Arrow, Altman Solon’s proprietary network planning platform, empowers clients to implement better network deployment strategies for 5G, fiber, and broadband, improving financial returns by more than 50%.


For many Communications Infrastructure providers, revenue growth has slowed to low single digits across most markets. At the same time, the unrelenting demand for infrastructure investment persists, including fiber to support internet traffic growth and more business customers seeking adequate service levels to remain competitive. 

In this context, accuracy of fiber deployment cost is critical to defining the business case for expansion and prioritizing the right sets of markets and locations to go after.

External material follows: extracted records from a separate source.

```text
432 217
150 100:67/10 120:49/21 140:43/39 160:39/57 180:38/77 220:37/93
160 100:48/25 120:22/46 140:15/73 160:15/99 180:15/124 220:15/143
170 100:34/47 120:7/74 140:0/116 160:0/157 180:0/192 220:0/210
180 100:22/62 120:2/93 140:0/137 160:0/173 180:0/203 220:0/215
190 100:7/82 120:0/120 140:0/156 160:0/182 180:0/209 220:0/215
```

Our client, a large North American enterprise fiber provider, was building a business case for a brownfield expansion in more than eight markets, with the goal of serving thousands of additional locations identified as attractive. However, the client had determined that their process to estimate fiber miles was flawed. The approach identified as-the-crow-flies distances from each location to its closest neighbor location or existing fiber, then applied a fixed multiplier (e.g. 1.75x) to estimate the fiber milage and costs.

The approach raised questions about the accuracy of cost estimates and caused significant delays in deployment decisions due to lack of confidence in the cost model and accompanying business case.


The Altman Solon team leveraged our Arrow platform to run multiple fiber build scenarios, develop the accompanying business case, and prioritize the right sets of locations to pursue given more accurate cost estimates.

Arrow leveraged available conduit to model the exact fiber routes needed to connect all locations (100% scenario) and expand from the existing network splice points. Rather than applying a simplistic, as-the-crow-flies approach, Arrow ingests multiple conduit types (e.g. road segments, underground fiber conduit, aerial pole data) and leverages routing algorithms to determine the most efficient route, factoring in both distance and cost and fusing different conduit types as needed. Arrow’s approach delivers significantly more accurate cost estimates and reflects the real-world fiber build scenario.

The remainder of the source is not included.